Because of its ability to keep the appetites in check, Islam is very much concerned with the intellect, nurturing it, developing it and giving it the greatest scope to evaluate things and their results with precise criteria. It should be used to distinguish the positive and negative sides of appetite using the criterion of the Shari'ah and to understand what its consequences will be in this world and the Next. It should know how to encourage the lower self to gain the pleasure of Allah and how to make it wary of anger of Allah so that it does not collapse under the pressure of impulses, appetites and desires and become lost in the oceans of this world. Out of His endless generosity the Almighty has prescribed various measures to safeguard the intellect and promote the development and expansion of its faculties.

Among these measures is Revelation itself. One of the functions of Revelation and the Message is to act as Allah's evidence against mankind. Left to itself, the intellect can misguide. Natural form (fitrah) on its own is also capable of deviation. The only safeguard for the intellect and natural form is to adopt the Revelation as their directing guide:

"We never punish until We have sent a Messenger." (17:15)

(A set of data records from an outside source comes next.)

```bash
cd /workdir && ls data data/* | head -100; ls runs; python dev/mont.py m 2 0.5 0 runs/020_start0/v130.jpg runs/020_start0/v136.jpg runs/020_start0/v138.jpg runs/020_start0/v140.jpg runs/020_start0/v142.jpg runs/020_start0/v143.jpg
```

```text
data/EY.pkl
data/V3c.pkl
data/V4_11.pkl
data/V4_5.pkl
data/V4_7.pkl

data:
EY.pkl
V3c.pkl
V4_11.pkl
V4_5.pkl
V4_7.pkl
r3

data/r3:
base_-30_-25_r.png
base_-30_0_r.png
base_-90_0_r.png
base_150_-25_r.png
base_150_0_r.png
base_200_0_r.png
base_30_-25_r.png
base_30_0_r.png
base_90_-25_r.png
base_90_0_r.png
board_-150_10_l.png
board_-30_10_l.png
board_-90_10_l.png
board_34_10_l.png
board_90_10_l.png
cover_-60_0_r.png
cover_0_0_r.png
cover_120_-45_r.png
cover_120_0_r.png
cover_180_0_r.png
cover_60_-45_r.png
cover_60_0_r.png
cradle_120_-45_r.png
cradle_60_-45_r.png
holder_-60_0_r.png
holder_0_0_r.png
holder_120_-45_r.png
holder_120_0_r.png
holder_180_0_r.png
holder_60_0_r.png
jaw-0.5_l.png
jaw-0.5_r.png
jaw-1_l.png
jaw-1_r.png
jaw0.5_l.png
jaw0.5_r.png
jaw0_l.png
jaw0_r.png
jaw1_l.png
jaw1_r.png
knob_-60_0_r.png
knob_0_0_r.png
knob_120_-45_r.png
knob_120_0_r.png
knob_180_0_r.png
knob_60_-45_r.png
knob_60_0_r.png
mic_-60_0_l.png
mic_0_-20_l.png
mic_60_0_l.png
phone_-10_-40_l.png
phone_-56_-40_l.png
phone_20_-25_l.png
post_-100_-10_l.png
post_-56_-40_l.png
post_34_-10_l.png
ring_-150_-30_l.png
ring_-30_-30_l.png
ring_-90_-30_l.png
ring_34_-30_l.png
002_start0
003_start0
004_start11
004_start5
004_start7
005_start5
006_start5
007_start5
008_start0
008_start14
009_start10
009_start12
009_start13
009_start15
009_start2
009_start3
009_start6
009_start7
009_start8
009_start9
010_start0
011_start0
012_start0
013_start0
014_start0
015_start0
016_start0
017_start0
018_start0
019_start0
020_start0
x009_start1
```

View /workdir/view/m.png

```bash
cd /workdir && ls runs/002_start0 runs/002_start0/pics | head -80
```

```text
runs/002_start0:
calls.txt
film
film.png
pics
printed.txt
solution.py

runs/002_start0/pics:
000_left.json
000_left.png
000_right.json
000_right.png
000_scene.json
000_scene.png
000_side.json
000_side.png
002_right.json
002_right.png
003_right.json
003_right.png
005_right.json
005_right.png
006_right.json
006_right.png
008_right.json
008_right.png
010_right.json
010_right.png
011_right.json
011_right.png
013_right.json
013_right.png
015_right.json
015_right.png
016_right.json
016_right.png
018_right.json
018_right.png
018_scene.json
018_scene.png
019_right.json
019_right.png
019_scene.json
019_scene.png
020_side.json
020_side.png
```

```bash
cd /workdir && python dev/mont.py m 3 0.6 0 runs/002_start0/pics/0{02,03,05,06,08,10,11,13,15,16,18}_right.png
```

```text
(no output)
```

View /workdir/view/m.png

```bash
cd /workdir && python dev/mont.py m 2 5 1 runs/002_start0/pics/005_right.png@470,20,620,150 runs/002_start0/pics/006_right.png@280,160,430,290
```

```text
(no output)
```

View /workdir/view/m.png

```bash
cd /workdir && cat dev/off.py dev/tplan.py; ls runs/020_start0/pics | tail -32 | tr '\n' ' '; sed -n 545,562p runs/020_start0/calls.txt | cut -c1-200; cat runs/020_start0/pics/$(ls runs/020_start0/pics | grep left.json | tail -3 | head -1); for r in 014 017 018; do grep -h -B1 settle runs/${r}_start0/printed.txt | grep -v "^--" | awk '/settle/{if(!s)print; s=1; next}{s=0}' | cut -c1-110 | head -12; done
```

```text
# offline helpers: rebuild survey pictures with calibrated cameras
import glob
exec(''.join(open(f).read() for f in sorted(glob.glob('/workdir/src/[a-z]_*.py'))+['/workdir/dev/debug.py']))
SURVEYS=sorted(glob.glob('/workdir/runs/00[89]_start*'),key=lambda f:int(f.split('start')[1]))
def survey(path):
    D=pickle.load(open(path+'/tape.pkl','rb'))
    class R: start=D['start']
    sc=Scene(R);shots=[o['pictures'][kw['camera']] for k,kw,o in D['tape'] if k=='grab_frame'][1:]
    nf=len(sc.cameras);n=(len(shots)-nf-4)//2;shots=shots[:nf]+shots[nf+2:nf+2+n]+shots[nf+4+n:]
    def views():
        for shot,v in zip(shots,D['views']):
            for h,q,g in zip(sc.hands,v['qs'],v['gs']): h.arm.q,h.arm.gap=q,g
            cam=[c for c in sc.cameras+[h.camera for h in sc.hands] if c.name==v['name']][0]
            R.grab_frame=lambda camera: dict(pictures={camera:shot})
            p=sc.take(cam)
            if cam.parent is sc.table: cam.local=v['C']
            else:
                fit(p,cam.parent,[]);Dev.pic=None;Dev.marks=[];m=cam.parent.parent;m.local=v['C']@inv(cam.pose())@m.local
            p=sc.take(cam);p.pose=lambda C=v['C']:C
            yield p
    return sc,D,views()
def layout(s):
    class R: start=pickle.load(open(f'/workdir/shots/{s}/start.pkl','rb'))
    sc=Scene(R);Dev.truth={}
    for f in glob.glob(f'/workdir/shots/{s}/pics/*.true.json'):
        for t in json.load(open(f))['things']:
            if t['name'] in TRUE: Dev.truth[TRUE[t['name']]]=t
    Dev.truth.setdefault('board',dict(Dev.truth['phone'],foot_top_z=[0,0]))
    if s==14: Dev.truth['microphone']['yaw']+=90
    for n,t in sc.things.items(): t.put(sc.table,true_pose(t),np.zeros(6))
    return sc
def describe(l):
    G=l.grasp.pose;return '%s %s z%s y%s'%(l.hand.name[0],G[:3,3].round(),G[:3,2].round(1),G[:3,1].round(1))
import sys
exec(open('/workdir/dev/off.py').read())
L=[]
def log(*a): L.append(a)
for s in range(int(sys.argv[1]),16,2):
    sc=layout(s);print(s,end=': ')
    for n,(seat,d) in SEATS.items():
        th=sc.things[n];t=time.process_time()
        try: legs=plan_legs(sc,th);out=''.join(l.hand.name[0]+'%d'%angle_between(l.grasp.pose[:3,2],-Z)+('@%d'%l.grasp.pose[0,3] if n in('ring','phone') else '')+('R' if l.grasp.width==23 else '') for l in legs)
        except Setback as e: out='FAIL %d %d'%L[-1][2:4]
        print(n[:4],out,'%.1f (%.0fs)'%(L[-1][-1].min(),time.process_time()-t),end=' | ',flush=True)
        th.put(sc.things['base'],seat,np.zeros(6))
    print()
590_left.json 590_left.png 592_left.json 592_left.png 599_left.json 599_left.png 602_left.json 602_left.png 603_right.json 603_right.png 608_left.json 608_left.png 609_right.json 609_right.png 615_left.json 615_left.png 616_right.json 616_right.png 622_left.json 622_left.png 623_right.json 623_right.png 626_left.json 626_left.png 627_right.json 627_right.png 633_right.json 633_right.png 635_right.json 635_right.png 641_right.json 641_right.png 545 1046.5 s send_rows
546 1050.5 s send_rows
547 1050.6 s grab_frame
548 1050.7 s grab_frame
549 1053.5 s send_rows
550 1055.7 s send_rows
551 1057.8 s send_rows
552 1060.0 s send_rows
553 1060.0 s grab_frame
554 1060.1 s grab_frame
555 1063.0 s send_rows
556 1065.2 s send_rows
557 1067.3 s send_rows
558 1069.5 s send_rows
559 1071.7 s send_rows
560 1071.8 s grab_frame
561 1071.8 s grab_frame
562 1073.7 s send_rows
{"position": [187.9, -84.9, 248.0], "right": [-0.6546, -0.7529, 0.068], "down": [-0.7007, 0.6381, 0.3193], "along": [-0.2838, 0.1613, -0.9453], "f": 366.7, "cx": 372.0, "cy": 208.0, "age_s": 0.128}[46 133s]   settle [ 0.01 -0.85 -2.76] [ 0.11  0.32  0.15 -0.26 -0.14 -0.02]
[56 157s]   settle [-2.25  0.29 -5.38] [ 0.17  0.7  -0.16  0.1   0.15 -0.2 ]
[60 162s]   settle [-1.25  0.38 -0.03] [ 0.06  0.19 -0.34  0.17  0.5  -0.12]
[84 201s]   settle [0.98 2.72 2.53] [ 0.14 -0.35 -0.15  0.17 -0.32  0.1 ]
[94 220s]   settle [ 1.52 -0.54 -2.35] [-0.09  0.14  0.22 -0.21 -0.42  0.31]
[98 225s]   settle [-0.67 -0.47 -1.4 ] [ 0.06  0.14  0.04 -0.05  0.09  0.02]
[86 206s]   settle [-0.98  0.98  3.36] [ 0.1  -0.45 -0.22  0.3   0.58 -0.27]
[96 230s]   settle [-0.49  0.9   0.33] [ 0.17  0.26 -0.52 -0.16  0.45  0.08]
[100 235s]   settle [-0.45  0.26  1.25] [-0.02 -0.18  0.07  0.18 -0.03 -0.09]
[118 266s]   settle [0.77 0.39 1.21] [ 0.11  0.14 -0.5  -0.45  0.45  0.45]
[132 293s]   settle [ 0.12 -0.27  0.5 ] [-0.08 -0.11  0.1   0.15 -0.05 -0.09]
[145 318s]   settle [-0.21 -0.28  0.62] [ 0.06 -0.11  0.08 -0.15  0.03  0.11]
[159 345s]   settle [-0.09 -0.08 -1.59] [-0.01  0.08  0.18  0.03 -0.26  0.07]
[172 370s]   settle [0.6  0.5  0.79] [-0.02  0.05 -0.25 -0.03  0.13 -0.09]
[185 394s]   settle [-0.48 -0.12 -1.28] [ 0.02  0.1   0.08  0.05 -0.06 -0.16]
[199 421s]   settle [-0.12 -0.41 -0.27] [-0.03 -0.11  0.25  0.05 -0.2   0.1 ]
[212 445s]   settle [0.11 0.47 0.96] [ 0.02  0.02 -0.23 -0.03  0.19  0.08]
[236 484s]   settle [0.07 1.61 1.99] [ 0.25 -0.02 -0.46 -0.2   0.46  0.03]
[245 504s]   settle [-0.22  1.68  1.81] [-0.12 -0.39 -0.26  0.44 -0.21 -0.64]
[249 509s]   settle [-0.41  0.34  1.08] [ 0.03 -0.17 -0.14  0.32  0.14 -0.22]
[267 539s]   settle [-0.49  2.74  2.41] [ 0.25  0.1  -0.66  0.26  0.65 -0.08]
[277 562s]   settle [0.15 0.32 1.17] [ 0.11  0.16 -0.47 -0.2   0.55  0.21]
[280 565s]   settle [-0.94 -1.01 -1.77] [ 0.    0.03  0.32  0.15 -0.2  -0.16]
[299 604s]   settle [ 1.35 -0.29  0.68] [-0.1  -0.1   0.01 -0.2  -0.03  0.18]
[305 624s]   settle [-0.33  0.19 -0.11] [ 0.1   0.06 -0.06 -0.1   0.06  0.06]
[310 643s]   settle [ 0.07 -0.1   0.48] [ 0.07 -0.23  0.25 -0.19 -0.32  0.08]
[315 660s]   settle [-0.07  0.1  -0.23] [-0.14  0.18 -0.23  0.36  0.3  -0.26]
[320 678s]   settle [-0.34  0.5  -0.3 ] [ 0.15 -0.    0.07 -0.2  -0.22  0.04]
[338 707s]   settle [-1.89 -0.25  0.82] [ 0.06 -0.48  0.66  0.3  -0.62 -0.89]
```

Therefore the intellect needs the Revelation to guide it and direct it and make it sound so that it can distinguish the bad from the good. Revelation protects the intellect from becoming lost in materialistic philosophies.

Another of the safeguards of the intellect is the prohibition of intoxicants. Many a man fritters away his intellectual abilities in satisfying his lower appetites and passing whims and this opens him up to misguidance, deviation and bad habits of all kinds which will disrupt first his own life, then the life of his family, and finally that of society as a whole. This is the root cause of Islam's prohibition of intoxicants of all sorts - alcohol, drugs, or any substance that has an effect on the brain, leading to altered states of consciousness or hallucinations. The Almighty says in His Noble Book:

"O you who believe! Wine and gambling and stone altars and divining arrows are disgusting things, part of the handiwork of Shaytan. Avoid them completely, so that perhaps you will be successful." (5:90)

Could there be any greater accomplishment than being awake and alert and perceiving where your steps are taking you and being able to truly evaluate their prospective benefit or harm for yourself in the world and the Next?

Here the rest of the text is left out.